Os defensores da energia verde, incluindo nosso presidente e seu governo, interpretam totalmente mal o desafio em questão. A transição proposta para o “zero líquido” via energia eólica e solar não apenas não é fácil, mas é uma fantasia total. Provavelmente não pode ocorrer sem prejudicar drasticamente nossa economia, estilo de vida e segurança, e certamente não pode ocorrer em nada que se aproxime remotamente de um custo razoável. Em algum momento, a transição forçada em curso, se continuar, inevitavelmente atingirá limites físicos e/ou financeiros e entrará em colapso. Mas as circunstâncias sob as quais a queda e a queima ocorrerão são atualmente desconhecidas. Assim, pior do que ser uma mera fantasia, a tentativa de realizar uma transição “net zero” é um perigoso fantasia, colocando em risco a vida, a saúde e a segurança de todos os americanos à medida que a tentativa de transição avança para seu fracasso inevitável.

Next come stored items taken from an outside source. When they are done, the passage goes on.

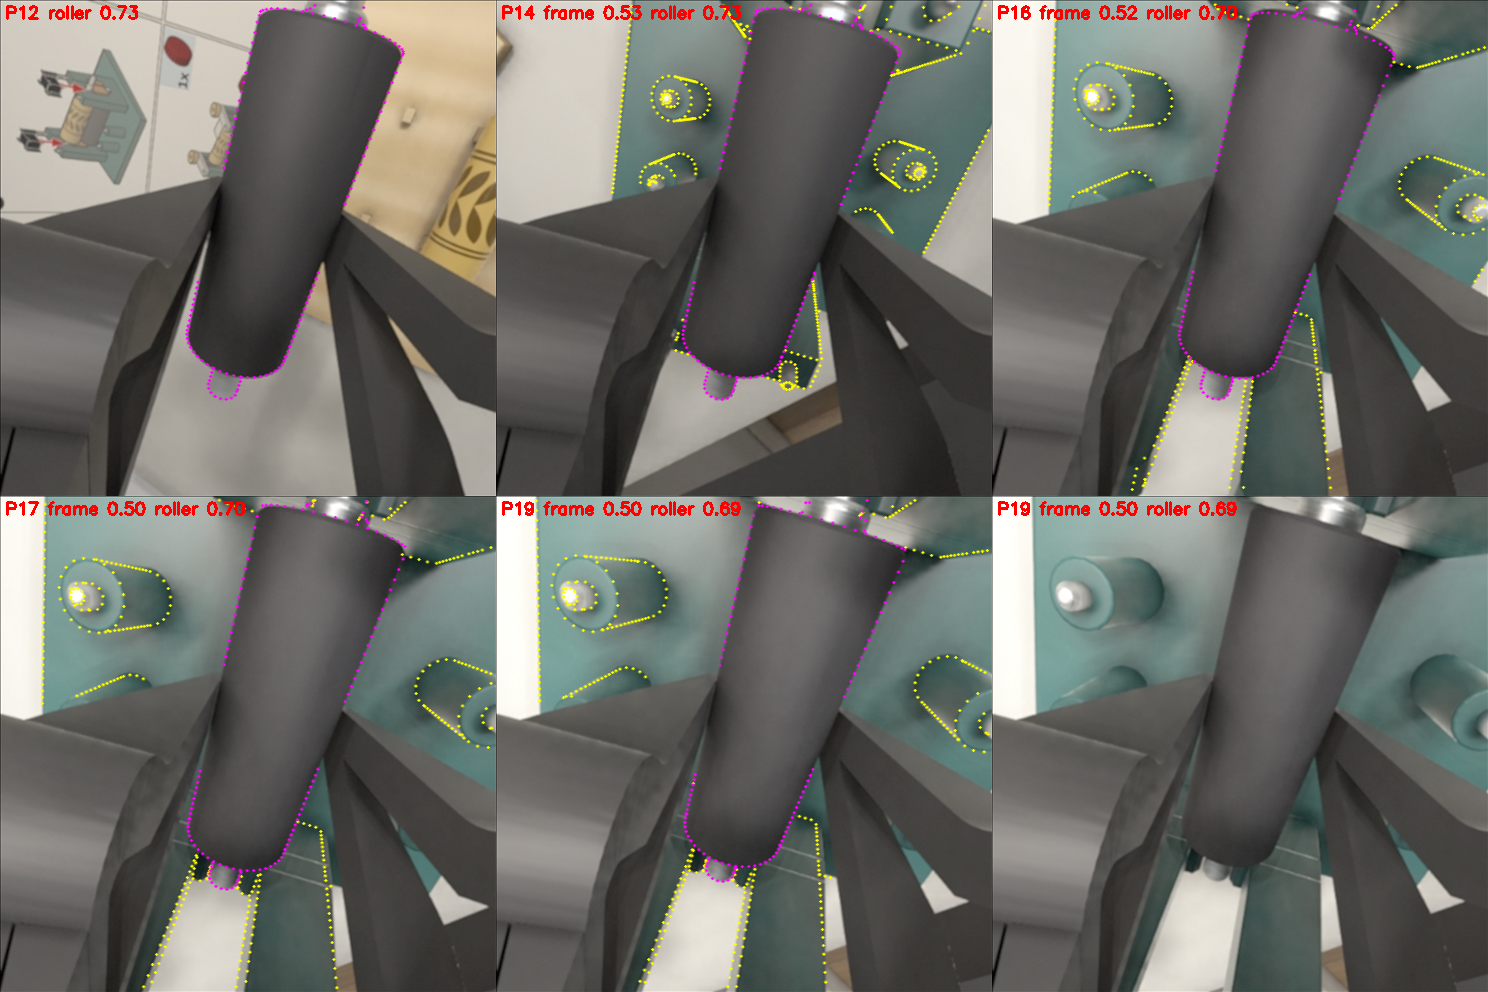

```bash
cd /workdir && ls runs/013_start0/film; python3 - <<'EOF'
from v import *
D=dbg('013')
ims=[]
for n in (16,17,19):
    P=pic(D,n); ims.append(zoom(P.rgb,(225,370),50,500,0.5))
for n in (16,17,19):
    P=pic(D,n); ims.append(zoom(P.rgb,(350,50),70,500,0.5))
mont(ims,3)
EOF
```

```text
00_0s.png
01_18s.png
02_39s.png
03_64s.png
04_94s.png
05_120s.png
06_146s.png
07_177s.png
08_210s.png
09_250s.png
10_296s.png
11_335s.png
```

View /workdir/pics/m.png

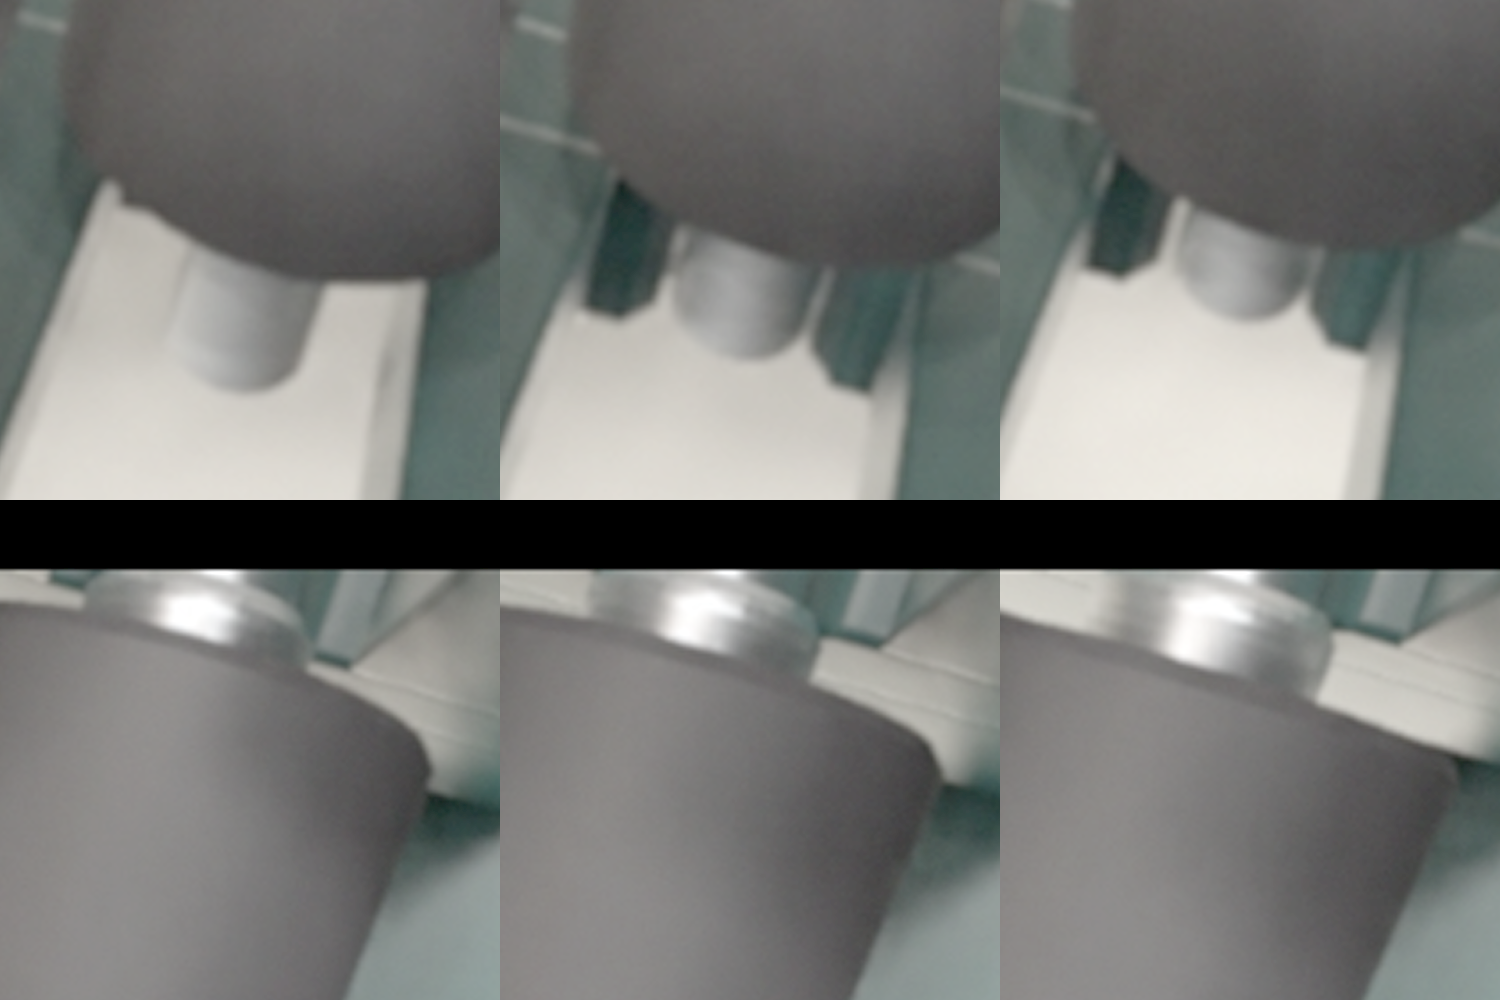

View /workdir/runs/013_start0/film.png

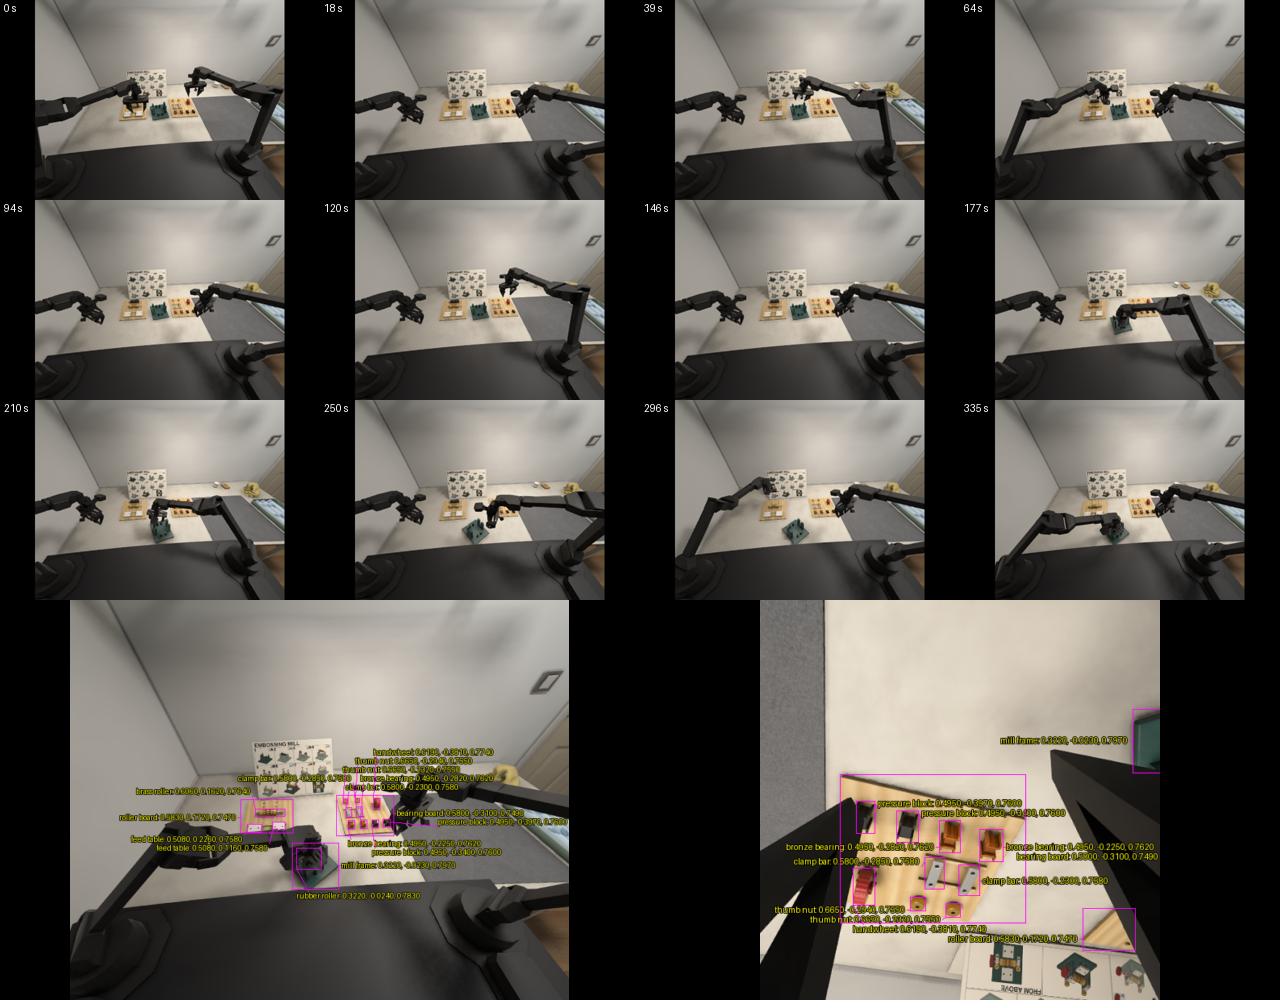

A raiz do problema quase não reconhecido é que as instalações de geração eólica e solar produzem algo fundamentalmente diferente do que os combustíveis fósseis produzem. Os combustíveis fósseis produzem energia confiável e despachável, ou seja, disponível quando desejado e necessário. O vento e o sol produzem energia intermitente, ou seja, disponível apenas quando as condições climáticas permitem, o que muitas vezes não corresponde à demanda do consumidor.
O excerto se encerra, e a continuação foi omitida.